To the extent that § 14-28-16, N.M.S.A. 1953, purports to allow the district court to zone land, it is void as an unconstitutional delegation of power to the judiciary, contravening art. III, § 1 of the New Mexico Constitution. The trial court had no authority to rezone the property to C-1.

Within the constitutional limits, § 14-28-16, N.M.S.A. 1953, is to be given effect. The extent of the trial court's review is set forth in Llano, Inc. v. Southern Union Gas Co., 75 N.M. 7, 399 P.2d 646, where it is stated:

"* * * [T]he questions to be answered by the court are questions of law and are restricted to whether the administrative body acted fraudulently, arbitrarily or capriciously, whether the order was supported by substantial evidence and, generally, whether the action of the *548 administrative body was within the scope of its authority. The district court may not substitute its judgment for that of the administrative body."

The petition in this case raised the question of whether the respondents' action was arbitrary. The trial court's review was limited to a determination of whether the respondents acted in an arbitrary manner in failing to rezone to C-1 and in imposing a condition to R-2 zoning. The issue as to arbitrariness in requiring a replat as a condition for R-2 zoning is not before us for decision since that portion of the injunction was not appealed. If the refusal to rezone to C-1 was not arbitrary, then the decision of the municipality is affirmed on that point. If the refusal was arbitrary, then the trial court must direct the respondents to take further action in connection with the zoning request.

Determination of the question of arbitrariness is to be made from the record. Llano, Inc. v. Southern Union Gas Co., supra. Here the record is deficient. Section 14-28-16, N.M.S.A. 1953, provides that the return to the writ:

"* * * [S]hall concisely set forth such further facts as may be pertinent or material to show the grounds of the decision appealed from and shall be verified."

The statute thus provides for a record that shows on what grounds the decision was made. The return to the writ shows recommendations made by the planning department, the decision of the planning commission and the decision of the city commission. There is nothing in the return to the writ to show "the grounds of the decision appealed from."

Petitioners assert that if the trial court does not have authority to zone property then they have no practical relief. They point out that there is no dispute that R-1 zoning is arbitrary. Yet, the municipality refused their request to rezone to C-1. This argument fails to consider the action of the planning commission. That body recommended R-2 zoning, conditioned on a replat.

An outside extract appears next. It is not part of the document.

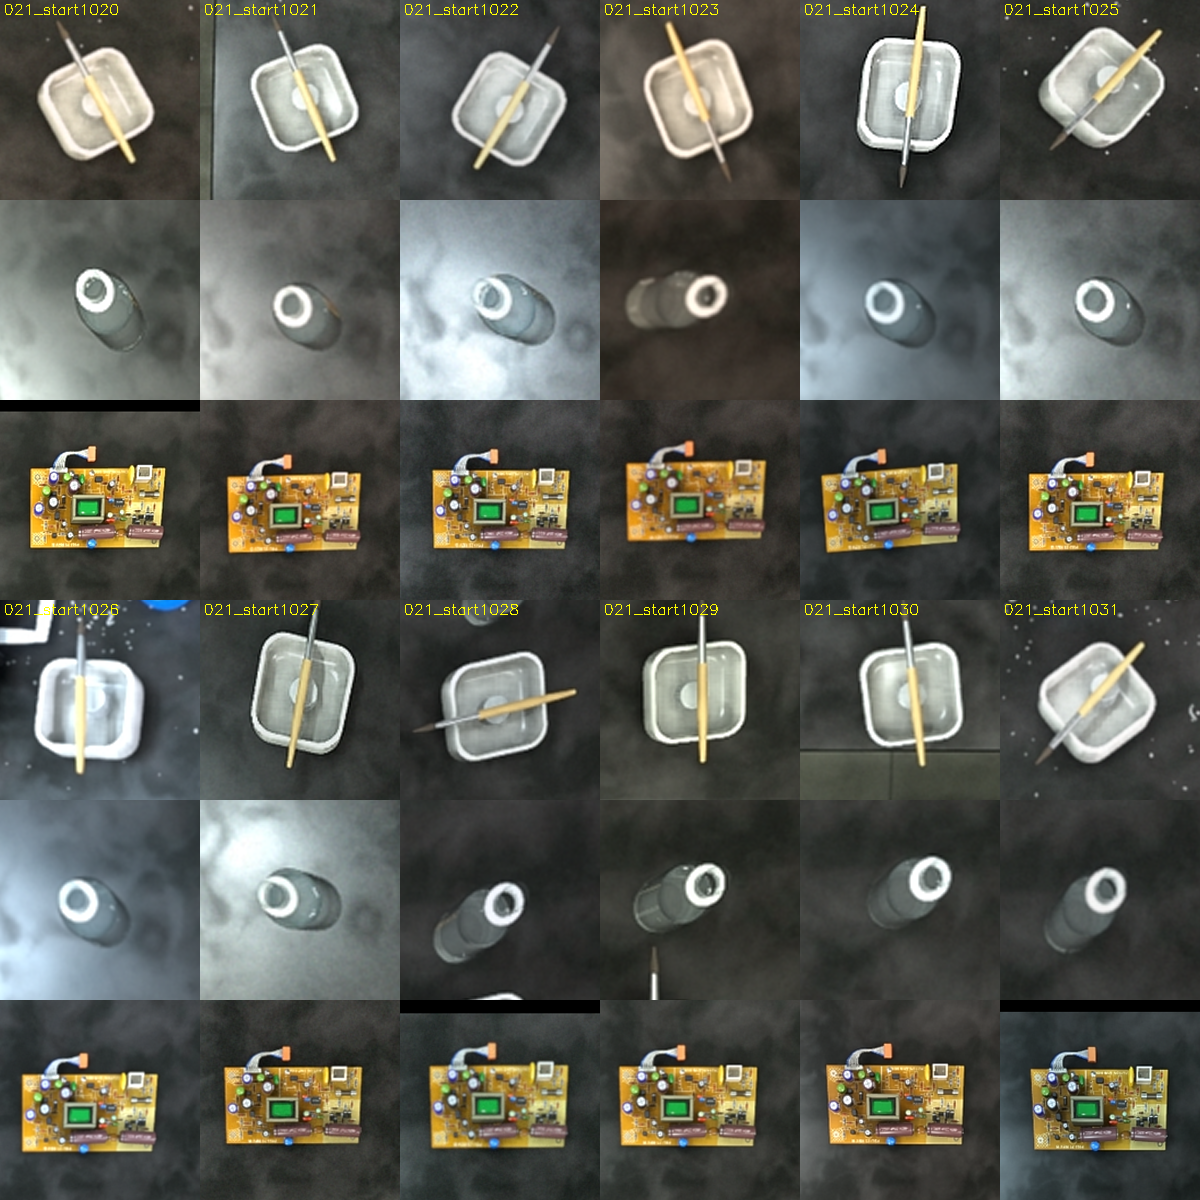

Under Corondoni v. City of Albuquerque, 72 N.M. 422, 384 P.2d 691, this recommendation of the planning commission was a decision which could be appealed to the city commission. The city commission did not reverse this recommendation. See § 14-28-15, N.M.S.A. 1953. Instead, it upheld the recommendation.

Thus, when the trial court issued its writ, this tract was zoned R-2, conditioned on a replat. Respondents did not appeal that portion of the trial court's judgment enjoining enforcement of the condition. Accordingly, that portion of the injunction is in effect. This results in the tract being presently zoned R-2 with no condition attached to that zoning.

The portion of the injunction pertaining to building permits is not within any issue raised by the proceedings, nor was it litigated. Not being within the issues, that part of the injunction pertaining to building permits is erroneous. Crawford v. Holcomb, 57 N.M. 691, 262 P.2d 782.

The judgment of the trial court is reversed. The cause is remanded with instructions to the trial court to set aside its judgment and (1) enter a new judgment enjoining respondents from enforcing the condition to R-2 zoning, (2) give respondents opportunity to amend their return to the writ and (3) from the record then presented decide whether denial of C-1 zoning was arbitrary as a matter of law.

It is so ordered.

CARMODY, C.J., NOBLE and COMPTON, JJ., and E.T. HENSLEY, Jr., C.J., Court of Appeals, concur.